Da'Mon Merkerson

No. 9, 29
- Position: Cornerback

Personal information
- Born: April 5, 1989 (age 37) New Jersey, U.S.
- Listed height: 6 ft 1 in (1.85 m)
- Listed weight: 195 lb (88 kg)

Career information
- High school: Rutherford (NJ) St. Mary
- College: Syracuse
- NFL draft: 2011: undrafted

Career history
- Arizona Cardinals (2011)*; Arizona Rattlers (2012–2014);
- * Offseason or practice squad member only

Awards and highlights
- 2× ArenaBowl champion (2012, 2013);

Career AFL statistics
- Tackles: 14
- Interceptions: 1
- Pass breakups: 3
- Stats at ArenaFan.com

= Da'Mon Merkerson =

American football player (born 1989)

Da’Mon Teshone Merkerson (born April 5, 1989) is an American former football cornerback.

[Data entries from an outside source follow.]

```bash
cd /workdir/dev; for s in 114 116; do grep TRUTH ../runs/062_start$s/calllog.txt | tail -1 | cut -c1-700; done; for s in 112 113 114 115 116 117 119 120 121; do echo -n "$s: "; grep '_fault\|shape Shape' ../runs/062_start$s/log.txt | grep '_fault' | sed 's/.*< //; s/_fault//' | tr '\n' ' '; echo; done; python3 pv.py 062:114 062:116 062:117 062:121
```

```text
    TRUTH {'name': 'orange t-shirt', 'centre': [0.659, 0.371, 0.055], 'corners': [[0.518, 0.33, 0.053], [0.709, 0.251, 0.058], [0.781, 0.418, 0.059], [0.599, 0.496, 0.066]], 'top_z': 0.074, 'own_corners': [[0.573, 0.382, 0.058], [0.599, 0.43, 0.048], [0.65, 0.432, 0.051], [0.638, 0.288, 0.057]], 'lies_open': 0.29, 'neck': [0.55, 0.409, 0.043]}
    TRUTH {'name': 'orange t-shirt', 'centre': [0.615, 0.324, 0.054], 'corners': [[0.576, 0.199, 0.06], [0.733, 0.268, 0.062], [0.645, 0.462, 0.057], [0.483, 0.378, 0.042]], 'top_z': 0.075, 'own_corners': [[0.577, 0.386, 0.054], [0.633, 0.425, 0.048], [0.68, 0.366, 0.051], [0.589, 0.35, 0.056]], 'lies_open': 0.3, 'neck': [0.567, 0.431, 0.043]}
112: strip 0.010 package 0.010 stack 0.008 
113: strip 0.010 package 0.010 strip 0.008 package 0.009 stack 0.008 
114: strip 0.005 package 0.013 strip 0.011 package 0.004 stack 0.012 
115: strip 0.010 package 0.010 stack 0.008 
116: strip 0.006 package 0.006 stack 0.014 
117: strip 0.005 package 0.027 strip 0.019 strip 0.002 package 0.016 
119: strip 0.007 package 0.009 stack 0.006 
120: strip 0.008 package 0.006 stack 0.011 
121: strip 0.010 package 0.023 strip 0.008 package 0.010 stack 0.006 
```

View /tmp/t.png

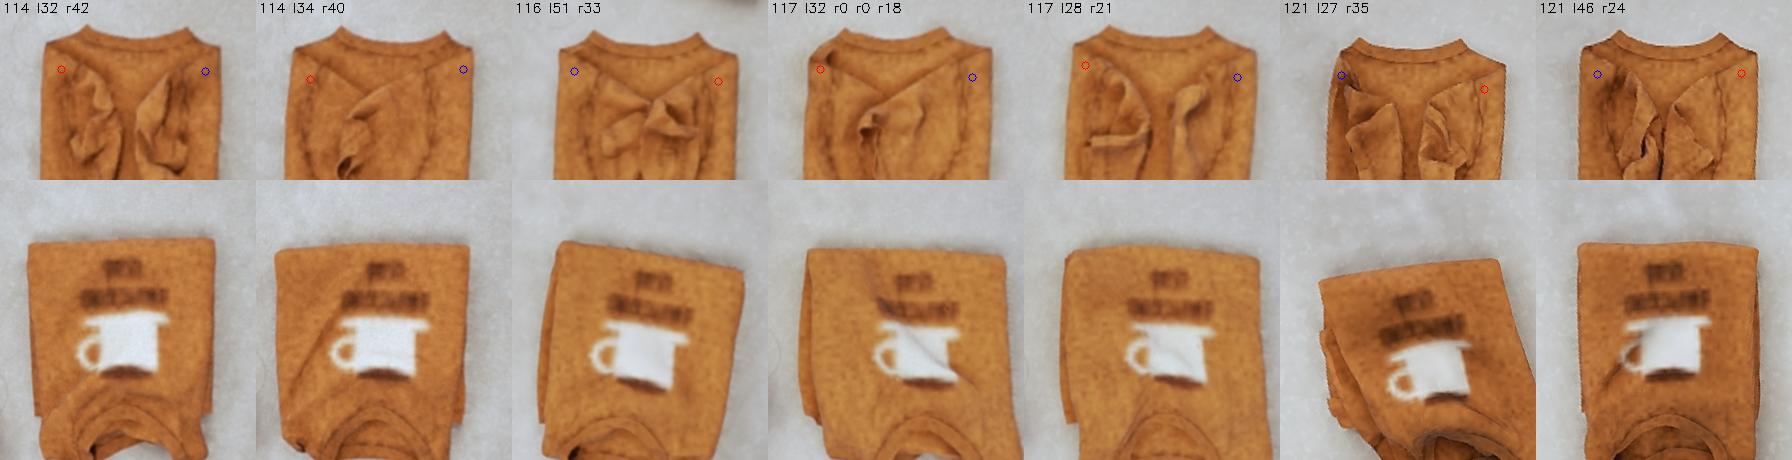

He was signed by the Arizona Cardinals as an undrafted free agent in 2011. He played college football at Syracuse University.

==Early life==
Merkerson grew up in Passaic, New Jersey and attended St. Mary High School in Rutherford, where he was a three-sport athlete. He played football, basketball and track. He was All county in football and track and field (400 Meter Dash). After switching back from wide receiver to cornerback in his senior season he found a home at cornerback. Tied for 8th in the Big East with passes defended. Merkerson helped lead the orange to victory against Kansas State in the Inaugural New Era Pinstripe Bowl.

==Professional career==

===Arizona Cardinals===
Merkerson signed with the Arizona Cardinals in July 2011, but he was released just 3 days later.

===Arizona Rattlers===
From 2012 to 2014, Merkerson had been a member of the Arizona Rattlers of the Arena Football League (AFL), helping the team win back-to-back ArenaBowl Championships.

==Personal life==
Merkerson's father Amod Field also spent time with the Cardinals and in the AFL.